Skalka (German: Rommersreuth) is a village in Karlovy Vary Region, Czech Republic. It is one of the six municipality districts of Hazlov. In 2001, the village had a population of 125.

== Geography ==
Skalka lies 2 km north from Hazlov, about 612 meters above sea level. It is surrounded by forests. It is neighbours with Hazlov to the south and with Výhledy to the north.
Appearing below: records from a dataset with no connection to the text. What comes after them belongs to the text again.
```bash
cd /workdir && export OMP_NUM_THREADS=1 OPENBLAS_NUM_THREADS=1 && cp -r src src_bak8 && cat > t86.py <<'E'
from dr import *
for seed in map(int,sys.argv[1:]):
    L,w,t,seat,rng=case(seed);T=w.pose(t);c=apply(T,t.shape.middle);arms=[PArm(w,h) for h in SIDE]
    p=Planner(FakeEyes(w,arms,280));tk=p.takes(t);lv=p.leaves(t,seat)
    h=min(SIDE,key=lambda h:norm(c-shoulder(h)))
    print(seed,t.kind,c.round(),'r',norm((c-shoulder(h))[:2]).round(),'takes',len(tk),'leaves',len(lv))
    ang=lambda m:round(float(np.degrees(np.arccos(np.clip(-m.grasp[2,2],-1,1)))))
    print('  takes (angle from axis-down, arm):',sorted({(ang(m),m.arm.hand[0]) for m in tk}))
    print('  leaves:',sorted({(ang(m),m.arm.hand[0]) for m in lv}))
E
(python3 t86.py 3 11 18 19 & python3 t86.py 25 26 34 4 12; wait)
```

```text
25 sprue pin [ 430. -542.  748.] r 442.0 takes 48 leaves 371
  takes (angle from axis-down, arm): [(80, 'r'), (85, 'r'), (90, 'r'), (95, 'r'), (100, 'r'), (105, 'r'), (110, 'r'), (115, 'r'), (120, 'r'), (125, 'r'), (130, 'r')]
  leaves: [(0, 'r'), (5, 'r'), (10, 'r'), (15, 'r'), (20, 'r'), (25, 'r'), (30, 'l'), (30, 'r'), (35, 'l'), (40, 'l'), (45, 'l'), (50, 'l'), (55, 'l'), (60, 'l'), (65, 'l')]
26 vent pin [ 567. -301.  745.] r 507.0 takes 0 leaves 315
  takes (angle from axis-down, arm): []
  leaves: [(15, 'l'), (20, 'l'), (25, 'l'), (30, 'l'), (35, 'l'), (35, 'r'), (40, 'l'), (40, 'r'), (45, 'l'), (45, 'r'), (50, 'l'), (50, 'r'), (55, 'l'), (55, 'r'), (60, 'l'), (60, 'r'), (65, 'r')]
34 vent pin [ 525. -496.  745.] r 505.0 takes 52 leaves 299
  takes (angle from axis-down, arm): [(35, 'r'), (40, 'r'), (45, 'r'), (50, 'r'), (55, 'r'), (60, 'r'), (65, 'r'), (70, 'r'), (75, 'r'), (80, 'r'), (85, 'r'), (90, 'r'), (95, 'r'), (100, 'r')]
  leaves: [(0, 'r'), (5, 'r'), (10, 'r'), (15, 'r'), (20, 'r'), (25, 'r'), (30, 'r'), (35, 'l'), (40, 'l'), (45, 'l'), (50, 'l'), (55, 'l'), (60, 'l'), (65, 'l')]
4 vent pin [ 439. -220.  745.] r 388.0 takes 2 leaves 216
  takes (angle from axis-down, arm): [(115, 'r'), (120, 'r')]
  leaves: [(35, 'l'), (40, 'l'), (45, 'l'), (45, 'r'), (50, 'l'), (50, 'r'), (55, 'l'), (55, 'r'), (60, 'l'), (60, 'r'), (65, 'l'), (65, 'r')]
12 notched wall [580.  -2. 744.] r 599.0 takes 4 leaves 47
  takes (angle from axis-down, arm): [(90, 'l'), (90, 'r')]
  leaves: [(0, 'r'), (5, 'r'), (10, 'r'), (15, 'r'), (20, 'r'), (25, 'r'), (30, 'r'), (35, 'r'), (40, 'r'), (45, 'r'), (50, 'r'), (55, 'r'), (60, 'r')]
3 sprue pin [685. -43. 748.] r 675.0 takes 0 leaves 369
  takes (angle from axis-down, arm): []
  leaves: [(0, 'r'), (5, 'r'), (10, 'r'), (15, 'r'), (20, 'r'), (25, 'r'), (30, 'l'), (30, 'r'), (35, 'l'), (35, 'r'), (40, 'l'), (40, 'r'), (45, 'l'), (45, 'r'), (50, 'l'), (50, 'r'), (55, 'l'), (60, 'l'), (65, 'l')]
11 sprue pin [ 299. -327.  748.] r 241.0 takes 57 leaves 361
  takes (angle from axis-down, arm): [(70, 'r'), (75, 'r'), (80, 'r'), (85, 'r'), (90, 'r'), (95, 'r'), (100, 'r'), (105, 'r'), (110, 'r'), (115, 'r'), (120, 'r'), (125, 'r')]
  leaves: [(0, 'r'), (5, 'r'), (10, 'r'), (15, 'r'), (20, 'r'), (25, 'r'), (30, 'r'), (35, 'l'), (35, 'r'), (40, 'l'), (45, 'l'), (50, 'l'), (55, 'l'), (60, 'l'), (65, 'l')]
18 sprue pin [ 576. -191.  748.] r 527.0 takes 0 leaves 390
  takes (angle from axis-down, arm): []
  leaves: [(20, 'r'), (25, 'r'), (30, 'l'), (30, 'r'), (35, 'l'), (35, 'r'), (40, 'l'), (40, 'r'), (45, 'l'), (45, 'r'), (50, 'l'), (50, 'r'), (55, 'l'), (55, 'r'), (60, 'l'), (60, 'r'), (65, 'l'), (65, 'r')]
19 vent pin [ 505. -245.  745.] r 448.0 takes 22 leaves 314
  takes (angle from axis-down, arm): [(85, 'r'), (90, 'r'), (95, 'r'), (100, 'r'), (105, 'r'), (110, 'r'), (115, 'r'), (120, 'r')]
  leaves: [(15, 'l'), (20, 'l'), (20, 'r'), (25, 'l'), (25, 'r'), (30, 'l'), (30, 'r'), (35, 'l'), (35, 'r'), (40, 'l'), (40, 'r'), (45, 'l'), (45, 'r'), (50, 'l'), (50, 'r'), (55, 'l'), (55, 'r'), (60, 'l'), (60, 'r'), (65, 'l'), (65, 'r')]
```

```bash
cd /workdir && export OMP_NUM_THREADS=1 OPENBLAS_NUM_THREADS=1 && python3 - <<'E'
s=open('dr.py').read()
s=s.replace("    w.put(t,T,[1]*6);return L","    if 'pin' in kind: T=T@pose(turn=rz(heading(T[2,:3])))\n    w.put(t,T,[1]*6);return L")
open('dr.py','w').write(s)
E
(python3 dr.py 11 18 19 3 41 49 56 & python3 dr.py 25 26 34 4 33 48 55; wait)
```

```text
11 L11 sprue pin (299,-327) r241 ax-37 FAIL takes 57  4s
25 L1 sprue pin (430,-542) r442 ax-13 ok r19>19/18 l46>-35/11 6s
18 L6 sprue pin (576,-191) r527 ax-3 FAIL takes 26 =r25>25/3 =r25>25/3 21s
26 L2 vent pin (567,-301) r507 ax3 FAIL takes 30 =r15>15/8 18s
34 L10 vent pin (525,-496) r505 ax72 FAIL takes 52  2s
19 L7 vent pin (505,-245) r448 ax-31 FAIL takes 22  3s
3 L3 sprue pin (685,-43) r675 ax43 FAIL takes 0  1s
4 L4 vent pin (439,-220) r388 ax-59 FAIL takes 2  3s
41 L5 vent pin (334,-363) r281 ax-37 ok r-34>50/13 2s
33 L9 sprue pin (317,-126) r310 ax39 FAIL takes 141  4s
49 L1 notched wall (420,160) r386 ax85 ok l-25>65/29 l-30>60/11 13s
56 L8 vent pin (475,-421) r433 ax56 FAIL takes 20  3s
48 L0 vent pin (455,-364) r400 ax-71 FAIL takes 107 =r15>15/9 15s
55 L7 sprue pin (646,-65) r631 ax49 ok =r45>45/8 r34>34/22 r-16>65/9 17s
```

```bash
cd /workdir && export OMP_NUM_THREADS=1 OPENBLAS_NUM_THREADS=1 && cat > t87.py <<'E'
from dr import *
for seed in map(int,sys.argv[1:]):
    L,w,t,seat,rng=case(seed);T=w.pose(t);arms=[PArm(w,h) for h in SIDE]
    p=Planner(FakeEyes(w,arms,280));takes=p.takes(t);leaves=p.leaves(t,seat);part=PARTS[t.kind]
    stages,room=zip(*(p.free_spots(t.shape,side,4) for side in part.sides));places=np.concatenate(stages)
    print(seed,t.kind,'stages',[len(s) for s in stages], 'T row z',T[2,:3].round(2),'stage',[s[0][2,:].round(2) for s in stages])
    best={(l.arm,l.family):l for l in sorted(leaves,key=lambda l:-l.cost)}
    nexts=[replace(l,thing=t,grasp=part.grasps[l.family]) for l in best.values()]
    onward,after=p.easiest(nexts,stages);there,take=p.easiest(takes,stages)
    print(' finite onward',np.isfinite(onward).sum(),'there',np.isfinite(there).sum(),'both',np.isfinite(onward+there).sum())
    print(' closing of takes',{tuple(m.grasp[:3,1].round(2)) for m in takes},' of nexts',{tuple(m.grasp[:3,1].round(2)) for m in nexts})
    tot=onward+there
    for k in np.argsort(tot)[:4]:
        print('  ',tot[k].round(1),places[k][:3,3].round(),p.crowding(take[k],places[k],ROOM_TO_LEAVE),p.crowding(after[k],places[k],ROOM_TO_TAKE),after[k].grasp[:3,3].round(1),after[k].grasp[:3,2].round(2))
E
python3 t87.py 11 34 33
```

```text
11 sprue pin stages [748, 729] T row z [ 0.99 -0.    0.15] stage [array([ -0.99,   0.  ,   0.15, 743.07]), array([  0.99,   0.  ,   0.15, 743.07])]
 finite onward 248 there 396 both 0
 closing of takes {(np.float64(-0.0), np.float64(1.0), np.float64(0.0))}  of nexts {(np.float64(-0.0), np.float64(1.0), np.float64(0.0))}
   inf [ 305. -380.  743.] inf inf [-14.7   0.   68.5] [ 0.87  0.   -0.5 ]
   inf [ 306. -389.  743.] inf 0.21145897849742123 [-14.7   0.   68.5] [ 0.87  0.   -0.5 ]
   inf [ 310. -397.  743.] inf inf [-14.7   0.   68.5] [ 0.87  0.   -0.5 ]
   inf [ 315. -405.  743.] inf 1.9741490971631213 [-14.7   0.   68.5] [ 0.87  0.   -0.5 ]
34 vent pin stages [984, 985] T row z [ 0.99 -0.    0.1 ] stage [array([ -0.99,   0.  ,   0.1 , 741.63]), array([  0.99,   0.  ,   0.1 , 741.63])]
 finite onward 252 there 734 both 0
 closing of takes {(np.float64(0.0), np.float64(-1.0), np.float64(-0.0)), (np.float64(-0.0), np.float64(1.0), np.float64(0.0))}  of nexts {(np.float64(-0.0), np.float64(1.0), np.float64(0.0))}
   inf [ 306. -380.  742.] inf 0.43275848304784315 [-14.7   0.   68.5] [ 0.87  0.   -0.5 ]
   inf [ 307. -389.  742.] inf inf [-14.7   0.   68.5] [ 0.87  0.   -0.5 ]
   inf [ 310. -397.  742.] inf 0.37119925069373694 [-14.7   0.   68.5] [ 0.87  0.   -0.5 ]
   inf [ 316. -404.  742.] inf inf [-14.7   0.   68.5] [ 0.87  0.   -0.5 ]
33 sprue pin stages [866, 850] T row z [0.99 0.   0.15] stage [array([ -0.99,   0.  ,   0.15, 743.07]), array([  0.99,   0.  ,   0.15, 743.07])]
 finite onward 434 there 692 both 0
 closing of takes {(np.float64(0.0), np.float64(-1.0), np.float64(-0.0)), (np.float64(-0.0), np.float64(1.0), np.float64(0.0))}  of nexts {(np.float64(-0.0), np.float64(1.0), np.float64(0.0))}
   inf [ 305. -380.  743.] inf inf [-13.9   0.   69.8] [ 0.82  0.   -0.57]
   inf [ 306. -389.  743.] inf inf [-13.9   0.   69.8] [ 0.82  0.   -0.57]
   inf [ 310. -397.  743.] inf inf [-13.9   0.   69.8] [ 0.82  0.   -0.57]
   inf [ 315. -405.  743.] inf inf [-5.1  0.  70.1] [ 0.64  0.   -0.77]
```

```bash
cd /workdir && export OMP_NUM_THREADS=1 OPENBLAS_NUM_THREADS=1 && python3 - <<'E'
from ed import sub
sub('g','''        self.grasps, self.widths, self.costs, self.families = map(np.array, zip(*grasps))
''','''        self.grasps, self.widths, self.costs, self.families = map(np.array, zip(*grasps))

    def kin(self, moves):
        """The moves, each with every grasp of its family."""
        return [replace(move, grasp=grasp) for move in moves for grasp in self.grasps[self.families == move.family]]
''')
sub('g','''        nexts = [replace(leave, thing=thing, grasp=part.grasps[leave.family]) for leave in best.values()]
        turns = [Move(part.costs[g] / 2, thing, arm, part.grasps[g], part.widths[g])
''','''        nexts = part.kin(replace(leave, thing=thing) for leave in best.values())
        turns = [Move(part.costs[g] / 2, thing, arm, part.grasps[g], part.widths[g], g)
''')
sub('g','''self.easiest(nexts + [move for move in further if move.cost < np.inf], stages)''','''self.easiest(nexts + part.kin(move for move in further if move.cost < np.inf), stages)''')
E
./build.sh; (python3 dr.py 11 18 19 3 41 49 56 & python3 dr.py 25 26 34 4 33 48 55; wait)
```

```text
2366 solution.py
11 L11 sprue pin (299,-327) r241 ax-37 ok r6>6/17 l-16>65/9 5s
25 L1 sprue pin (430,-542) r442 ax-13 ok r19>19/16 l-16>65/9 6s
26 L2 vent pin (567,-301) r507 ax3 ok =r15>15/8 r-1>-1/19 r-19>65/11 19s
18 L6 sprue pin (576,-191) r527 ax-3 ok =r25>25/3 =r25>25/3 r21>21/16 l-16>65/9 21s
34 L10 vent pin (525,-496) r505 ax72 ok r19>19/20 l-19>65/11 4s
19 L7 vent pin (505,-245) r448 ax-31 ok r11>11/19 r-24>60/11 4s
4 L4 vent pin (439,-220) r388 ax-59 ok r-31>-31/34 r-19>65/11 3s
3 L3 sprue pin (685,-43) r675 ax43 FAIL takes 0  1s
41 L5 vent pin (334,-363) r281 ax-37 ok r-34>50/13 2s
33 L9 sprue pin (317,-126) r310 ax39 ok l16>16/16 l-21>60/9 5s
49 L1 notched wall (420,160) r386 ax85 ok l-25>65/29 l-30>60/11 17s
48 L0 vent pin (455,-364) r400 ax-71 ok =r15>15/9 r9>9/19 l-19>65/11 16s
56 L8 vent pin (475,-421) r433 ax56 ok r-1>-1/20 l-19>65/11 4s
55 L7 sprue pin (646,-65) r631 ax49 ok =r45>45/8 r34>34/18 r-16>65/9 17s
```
To the west and to the east there is the German border.

== History ==
Skalka was first mentioned in 1224. Until 1868, it was a part of Hazlov, but in 1868 it created its own municipality, with Otov (village, which does not exist anymore). Skalka was often visited by J. W. Goethe. Goethe researched flint rocks over the village, which was later named after him. Since 1961, Skalka is one of the six municipality districts of Hazlov.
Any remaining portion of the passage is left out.